A new wave of layoffs is emblematic of this shift as nearly every major bank undertakes a cost-cutting initiative, some with names like Project Compass. UBS has announced 3,500 layoffs, 5 percent of its staff, and Citigroup is quietly cutting dozens of traders. Bank of America could cut as many as 10,000 jobs, or 3.5 percent of its work force. ABN Amro, Barclays, Bank of New York Mellon, Credit Suisse, Goldman Sachs, HSBC, Lloyds, State Street, and Wells Fargo have in recent months all announced plans to cut jobs - tens of thousands all told.
Even as they cut payrolls, banks are exploring ways to generate revenue that could translate to higher costs for consumers. Among the possibilities are new fees for automatic deductions from checking accounts that pay utility and cable bills, according to people involved in the discussions.

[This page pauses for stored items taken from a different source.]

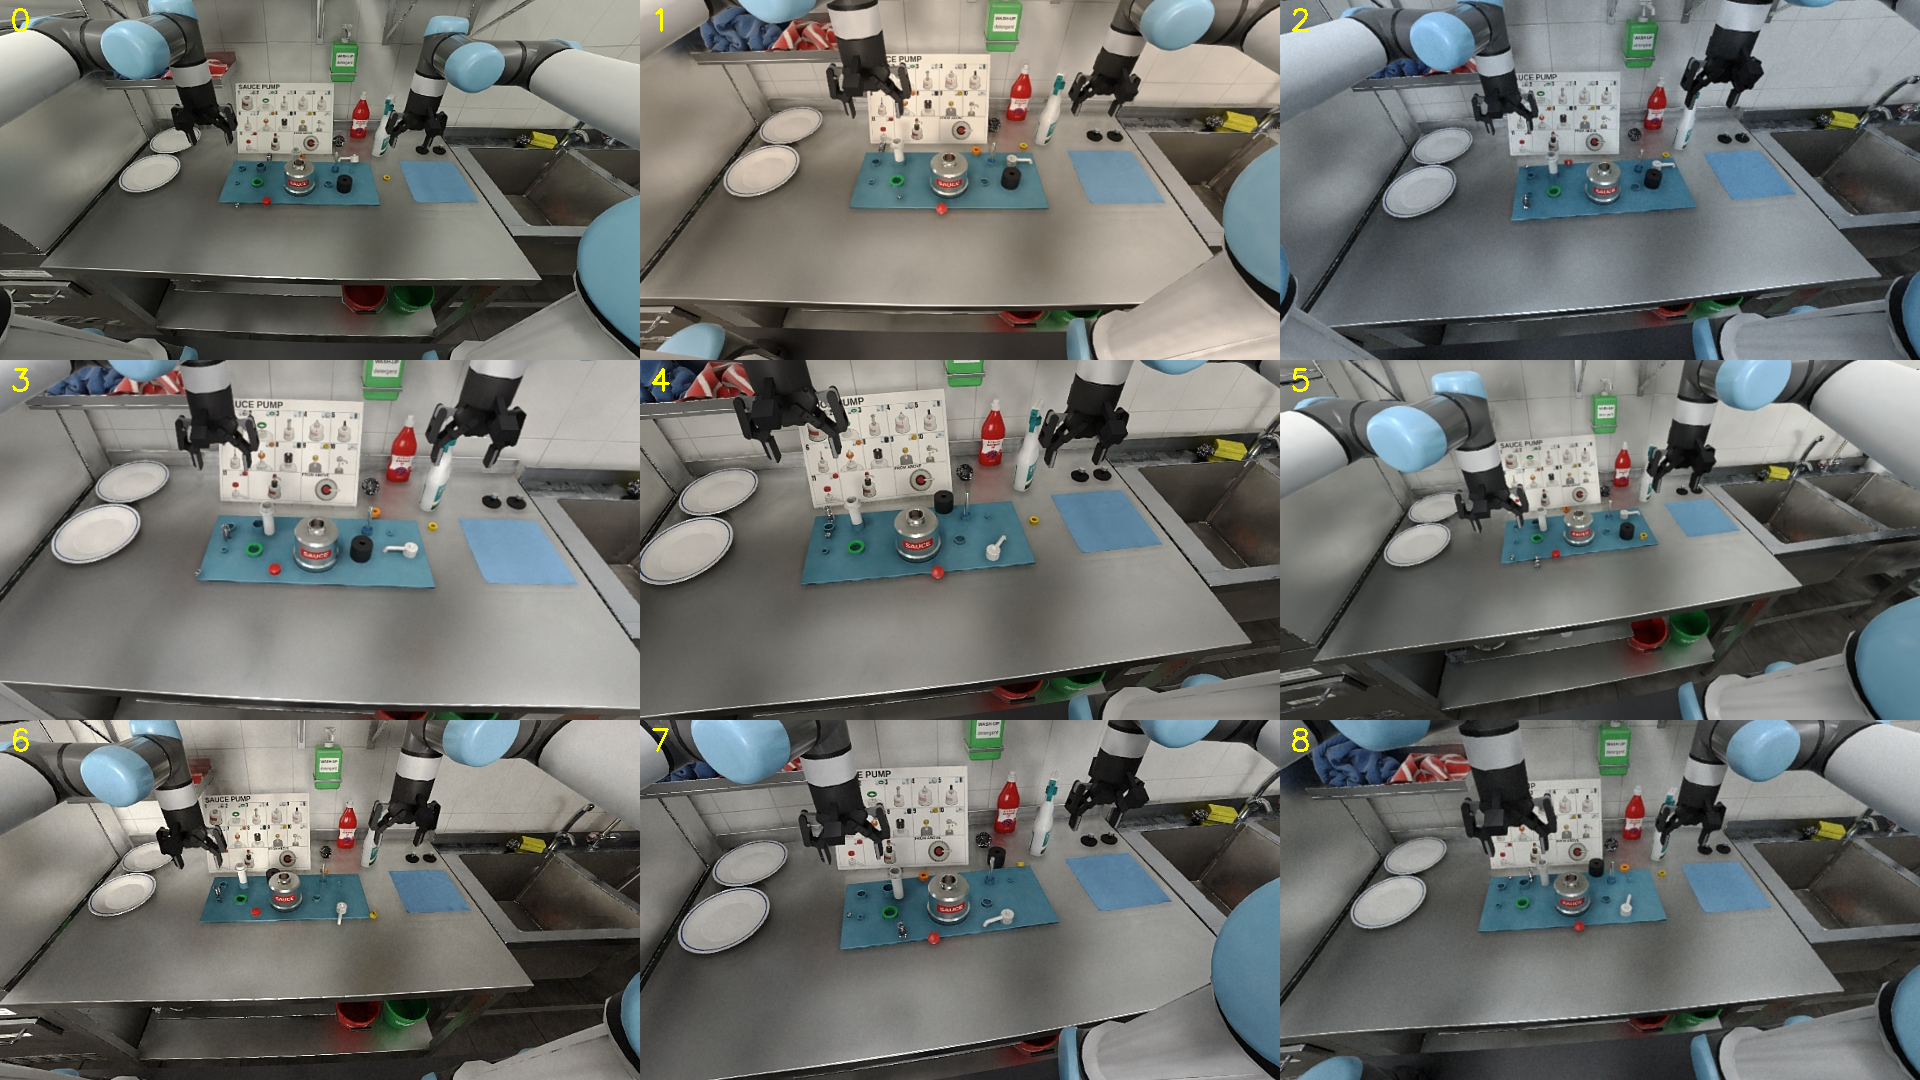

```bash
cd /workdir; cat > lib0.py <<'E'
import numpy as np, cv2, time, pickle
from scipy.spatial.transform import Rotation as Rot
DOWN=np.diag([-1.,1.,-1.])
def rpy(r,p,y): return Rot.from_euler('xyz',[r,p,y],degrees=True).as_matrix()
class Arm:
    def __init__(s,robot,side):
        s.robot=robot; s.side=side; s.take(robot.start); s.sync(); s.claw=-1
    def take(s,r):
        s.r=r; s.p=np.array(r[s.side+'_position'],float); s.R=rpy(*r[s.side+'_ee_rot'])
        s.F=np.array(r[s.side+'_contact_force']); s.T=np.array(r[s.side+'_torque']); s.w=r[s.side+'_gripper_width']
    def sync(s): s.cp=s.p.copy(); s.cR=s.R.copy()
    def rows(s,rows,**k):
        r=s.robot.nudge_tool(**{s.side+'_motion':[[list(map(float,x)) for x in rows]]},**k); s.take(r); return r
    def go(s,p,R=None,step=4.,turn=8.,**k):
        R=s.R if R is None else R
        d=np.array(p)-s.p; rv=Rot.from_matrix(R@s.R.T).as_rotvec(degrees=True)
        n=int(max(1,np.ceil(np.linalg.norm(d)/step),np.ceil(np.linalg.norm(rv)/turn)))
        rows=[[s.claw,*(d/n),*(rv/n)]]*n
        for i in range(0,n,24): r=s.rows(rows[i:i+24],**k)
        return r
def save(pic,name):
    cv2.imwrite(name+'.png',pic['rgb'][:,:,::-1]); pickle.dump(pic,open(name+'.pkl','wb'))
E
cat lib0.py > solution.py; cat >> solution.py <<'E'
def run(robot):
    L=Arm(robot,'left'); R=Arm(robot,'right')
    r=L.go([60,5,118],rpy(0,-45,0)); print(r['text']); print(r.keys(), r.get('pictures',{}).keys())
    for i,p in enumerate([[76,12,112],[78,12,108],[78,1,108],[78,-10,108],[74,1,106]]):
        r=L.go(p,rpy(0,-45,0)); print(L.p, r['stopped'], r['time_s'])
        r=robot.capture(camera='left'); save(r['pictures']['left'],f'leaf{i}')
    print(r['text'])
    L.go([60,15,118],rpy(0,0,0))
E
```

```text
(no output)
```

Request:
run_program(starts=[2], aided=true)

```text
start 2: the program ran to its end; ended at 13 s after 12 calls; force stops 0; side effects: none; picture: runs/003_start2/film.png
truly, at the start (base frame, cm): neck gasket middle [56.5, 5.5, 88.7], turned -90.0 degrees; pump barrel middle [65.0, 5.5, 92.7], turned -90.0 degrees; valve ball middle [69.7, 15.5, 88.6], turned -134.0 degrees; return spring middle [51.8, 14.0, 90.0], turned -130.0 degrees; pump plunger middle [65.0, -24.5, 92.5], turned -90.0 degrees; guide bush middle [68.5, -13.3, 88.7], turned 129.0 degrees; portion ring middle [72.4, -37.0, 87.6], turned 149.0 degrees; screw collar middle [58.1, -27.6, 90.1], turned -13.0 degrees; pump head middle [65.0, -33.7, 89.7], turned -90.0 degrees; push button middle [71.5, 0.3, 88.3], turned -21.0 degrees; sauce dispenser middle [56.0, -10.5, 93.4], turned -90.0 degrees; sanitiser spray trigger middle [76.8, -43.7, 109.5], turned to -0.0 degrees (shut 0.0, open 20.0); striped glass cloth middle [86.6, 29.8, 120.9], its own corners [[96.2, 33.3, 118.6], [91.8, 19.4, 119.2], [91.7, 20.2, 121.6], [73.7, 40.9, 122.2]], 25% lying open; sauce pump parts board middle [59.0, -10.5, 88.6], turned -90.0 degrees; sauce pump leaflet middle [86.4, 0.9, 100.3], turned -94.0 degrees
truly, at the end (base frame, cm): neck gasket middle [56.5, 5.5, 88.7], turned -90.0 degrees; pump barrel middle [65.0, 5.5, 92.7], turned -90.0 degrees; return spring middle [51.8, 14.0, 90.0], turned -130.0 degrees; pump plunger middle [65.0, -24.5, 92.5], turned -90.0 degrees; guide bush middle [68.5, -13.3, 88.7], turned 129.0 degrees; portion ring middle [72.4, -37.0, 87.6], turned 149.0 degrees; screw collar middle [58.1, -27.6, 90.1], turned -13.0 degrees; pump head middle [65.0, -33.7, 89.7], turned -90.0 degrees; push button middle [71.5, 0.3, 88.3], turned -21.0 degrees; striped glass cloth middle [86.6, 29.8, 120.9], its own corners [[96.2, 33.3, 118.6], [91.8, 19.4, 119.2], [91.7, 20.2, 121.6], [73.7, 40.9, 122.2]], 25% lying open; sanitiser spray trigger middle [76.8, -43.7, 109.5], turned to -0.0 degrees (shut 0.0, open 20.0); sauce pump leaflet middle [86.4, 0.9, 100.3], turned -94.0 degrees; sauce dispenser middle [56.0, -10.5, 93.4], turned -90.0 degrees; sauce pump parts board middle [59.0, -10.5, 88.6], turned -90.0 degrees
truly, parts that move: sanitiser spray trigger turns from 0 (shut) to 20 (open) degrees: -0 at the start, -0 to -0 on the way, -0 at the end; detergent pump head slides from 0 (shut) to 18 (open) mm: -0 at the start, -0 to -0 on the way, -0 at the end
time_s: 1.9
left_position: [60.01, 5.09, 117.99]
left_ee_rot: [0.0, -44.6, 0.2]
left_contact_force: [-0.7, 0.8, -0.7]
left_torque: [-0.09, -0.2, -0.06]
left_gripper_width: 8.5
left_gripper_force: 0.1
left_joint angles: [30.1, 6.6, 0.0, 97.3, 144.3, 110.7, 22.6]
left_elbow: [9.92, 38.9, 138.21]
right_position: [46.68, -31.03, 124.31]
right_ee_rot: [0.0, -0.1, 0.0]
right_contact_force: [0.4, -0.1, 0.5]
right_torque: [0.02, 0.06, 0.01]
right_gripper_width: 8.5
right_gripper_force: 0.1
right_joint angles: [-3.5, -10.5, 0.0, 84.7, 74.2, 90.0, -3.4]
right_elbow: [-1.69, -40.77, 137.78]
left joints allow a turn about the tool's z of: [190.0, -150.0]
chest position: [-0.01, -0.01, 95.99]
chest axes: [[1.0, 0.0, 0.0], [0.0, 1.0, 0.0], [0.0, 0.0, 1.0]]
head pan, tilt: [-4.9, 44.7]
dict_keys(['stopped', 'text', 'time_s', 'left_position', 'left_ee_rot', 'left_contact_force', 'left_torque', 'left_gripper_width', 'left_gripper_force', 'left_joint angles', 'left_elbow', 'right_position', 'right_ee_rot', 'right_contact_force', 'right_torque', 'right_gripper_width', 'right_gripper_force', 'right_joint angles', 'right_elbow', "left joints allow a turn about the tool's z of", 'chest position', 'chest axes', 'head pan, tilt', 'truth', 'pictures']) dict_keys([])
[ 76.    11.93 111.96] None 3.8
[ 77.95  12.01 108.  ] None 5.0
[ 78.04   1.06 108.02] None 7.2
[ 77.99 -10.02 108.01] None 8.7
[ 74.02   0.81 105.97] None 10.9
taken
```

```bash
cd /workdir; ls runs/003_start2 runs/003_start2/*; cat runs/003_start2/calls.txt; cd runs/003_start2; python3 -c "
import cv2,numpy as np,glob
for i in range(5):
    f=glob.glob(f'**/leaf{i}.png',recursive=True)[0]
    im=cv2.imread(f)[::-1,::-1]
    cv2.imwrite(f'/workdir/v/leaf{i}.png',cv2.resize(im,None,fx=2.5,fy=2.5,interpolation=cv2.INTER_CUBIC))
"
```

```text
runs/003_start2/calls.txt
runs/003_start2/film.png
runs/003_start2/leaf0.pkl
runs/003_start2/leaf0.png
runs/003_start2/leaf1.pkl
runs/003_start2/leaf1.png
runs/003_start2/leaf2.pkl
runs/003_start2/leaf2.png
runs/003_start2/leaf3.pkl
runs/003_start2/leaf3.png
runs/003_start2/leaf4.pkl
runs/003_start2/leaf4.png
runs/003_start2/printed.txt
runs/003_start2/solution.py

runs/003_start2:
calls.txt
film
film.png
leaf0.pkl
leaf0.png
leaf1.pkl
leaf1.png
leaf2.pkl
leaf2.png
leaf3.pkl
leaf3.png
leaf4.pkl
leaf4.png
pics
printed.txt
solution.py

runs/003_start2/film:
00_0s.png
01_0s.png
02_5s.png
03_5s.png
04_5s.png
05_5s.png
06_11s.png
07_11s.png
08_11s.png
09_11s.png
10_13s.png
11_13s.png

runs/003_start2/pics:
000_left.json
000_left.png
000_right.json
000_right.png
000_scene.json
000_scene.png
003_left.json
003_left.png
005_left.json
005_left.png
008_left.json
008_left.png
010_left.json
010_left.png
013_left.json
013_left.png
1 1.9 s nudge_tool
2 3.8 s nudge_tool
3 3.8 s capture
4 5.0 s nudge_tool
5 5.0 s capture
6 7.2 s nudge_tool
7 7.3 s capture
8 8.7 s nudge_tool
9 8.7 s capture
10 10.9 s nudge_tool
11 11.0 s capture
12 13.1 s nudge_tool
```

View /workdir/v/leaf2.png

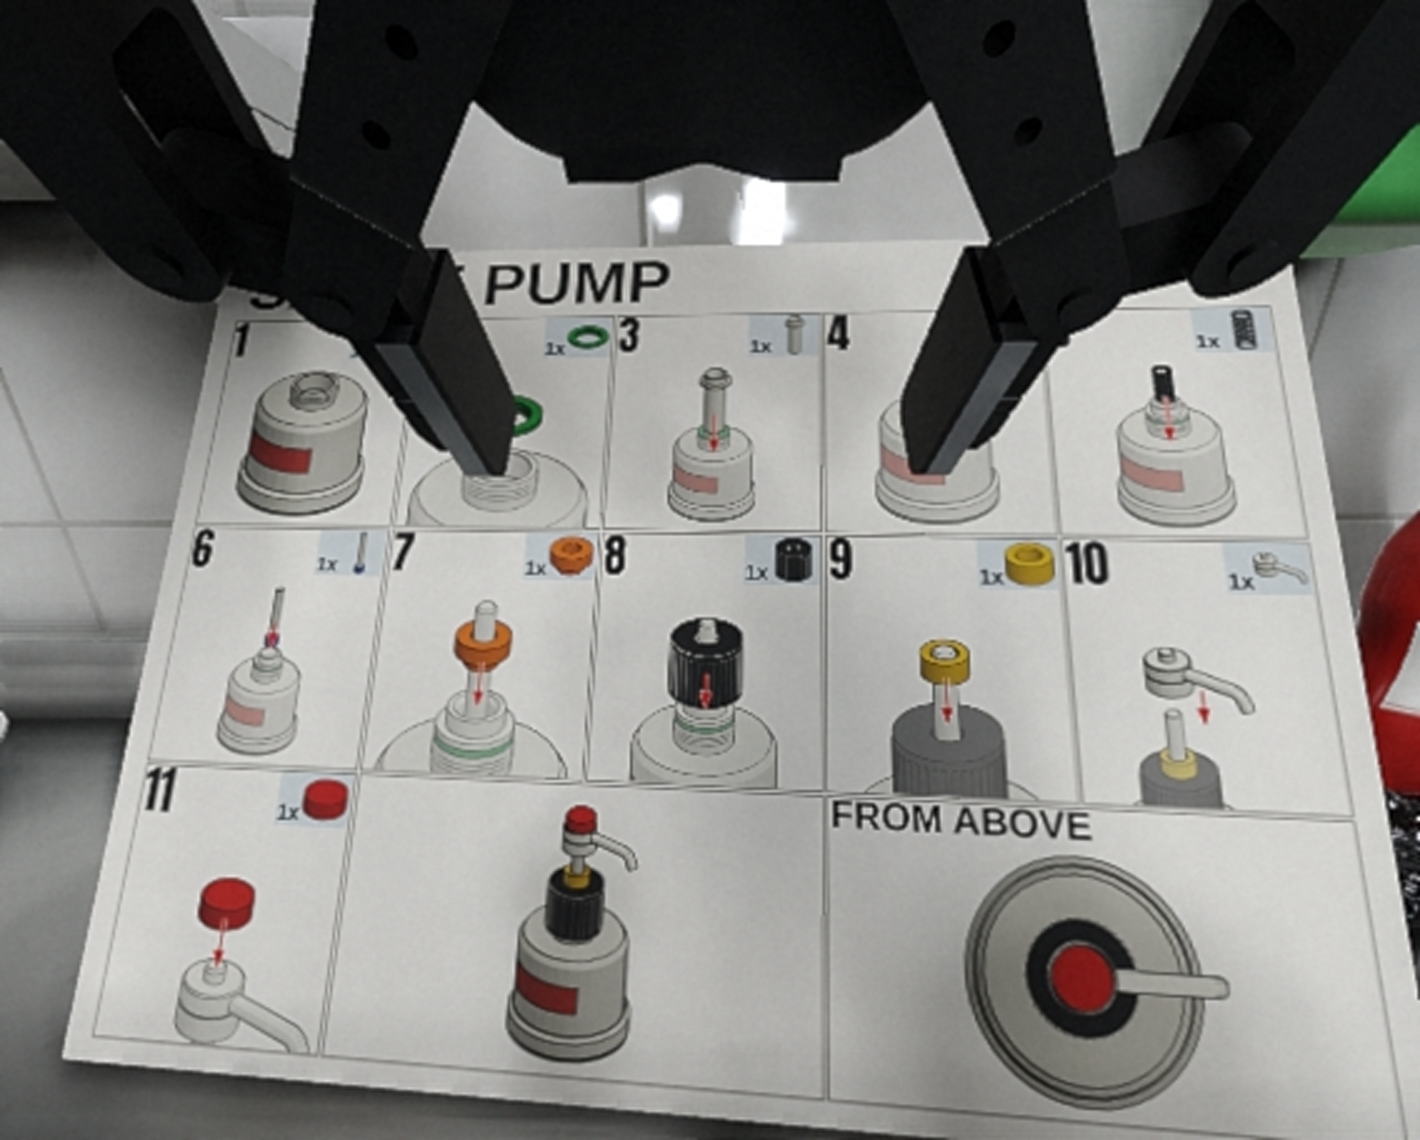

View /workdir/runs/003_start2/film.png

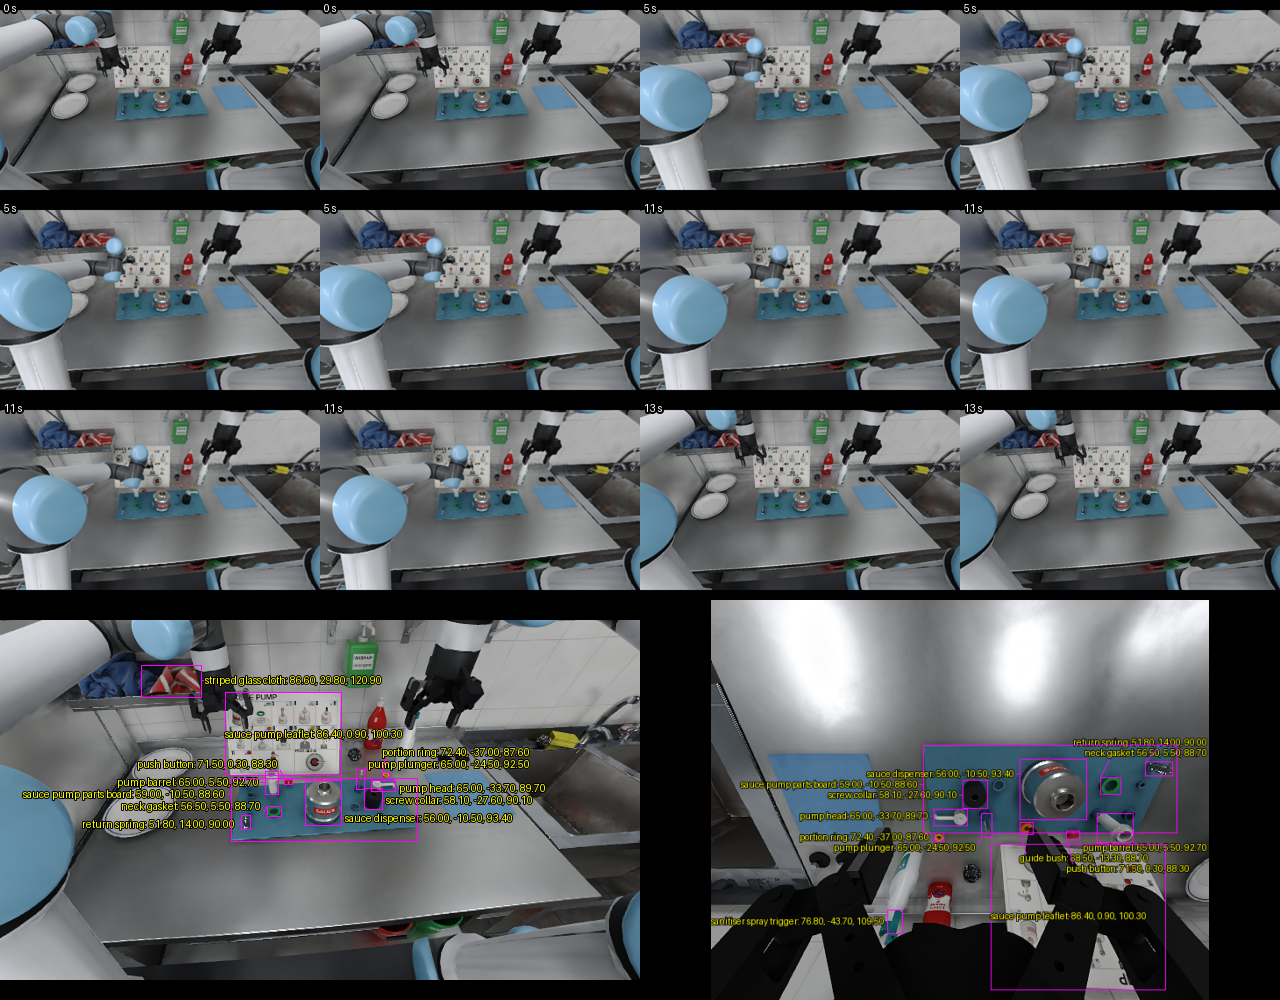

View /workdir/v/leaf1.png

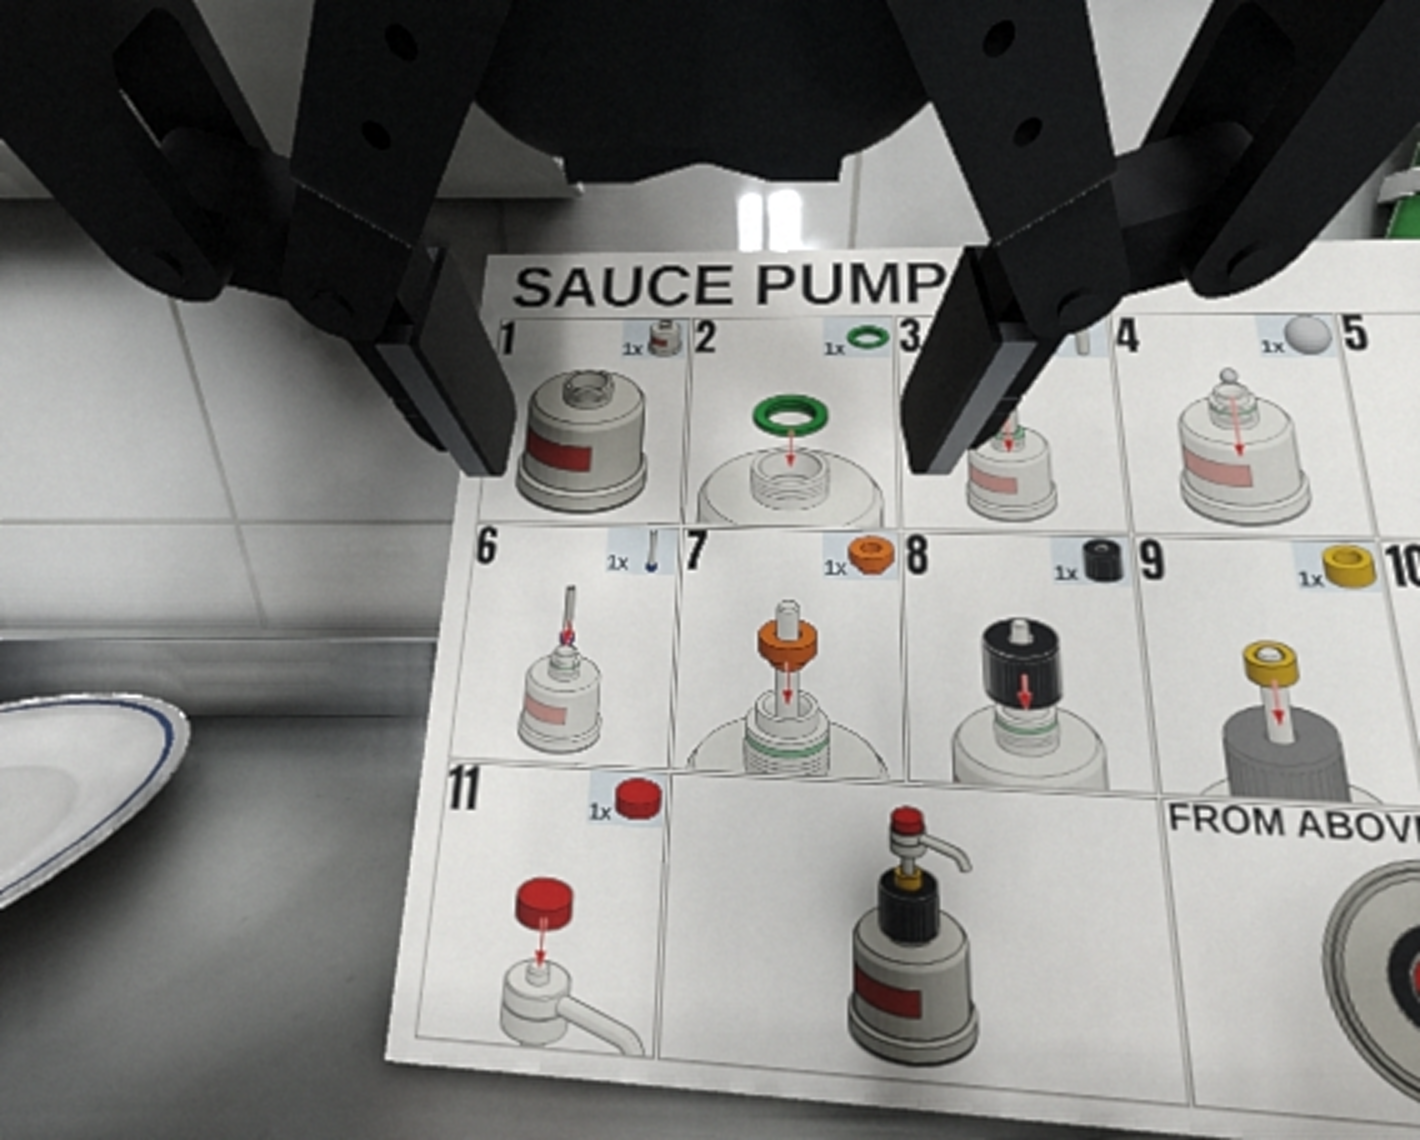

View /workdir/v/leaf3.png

SunTrust Banks, a major lender in the Southeast, is already charging a $5 monthly fee to its “everyday checking’’ customers who use a debit card for purchases or recurring charges. And this fall, Wells Fargo plans to test a $3 monthly usage fee for new debit card customers in five states, on top of its normal service charges, which are $5 to $30 a month.
Previously, other big lenders - including Bank of America, Chase, and PNC Financial - canceled rewards programs and altered checking account service charges to blunt the effect of rules curbing overdraft and debit card swipe fees.
Banks have been through plenty of boom and bust cycles before. But executives and analysts say this time is different.
Lending, the prime driver of revenue, has been depressed for several years and is not expected to pick up anytime soon, even with historically low interest rates favorable to borrowers. Consumers are spurning debt after a 20-year binge, while businesses are so uncertain about the economy that they are hunkering down, rather than financing expansion plans.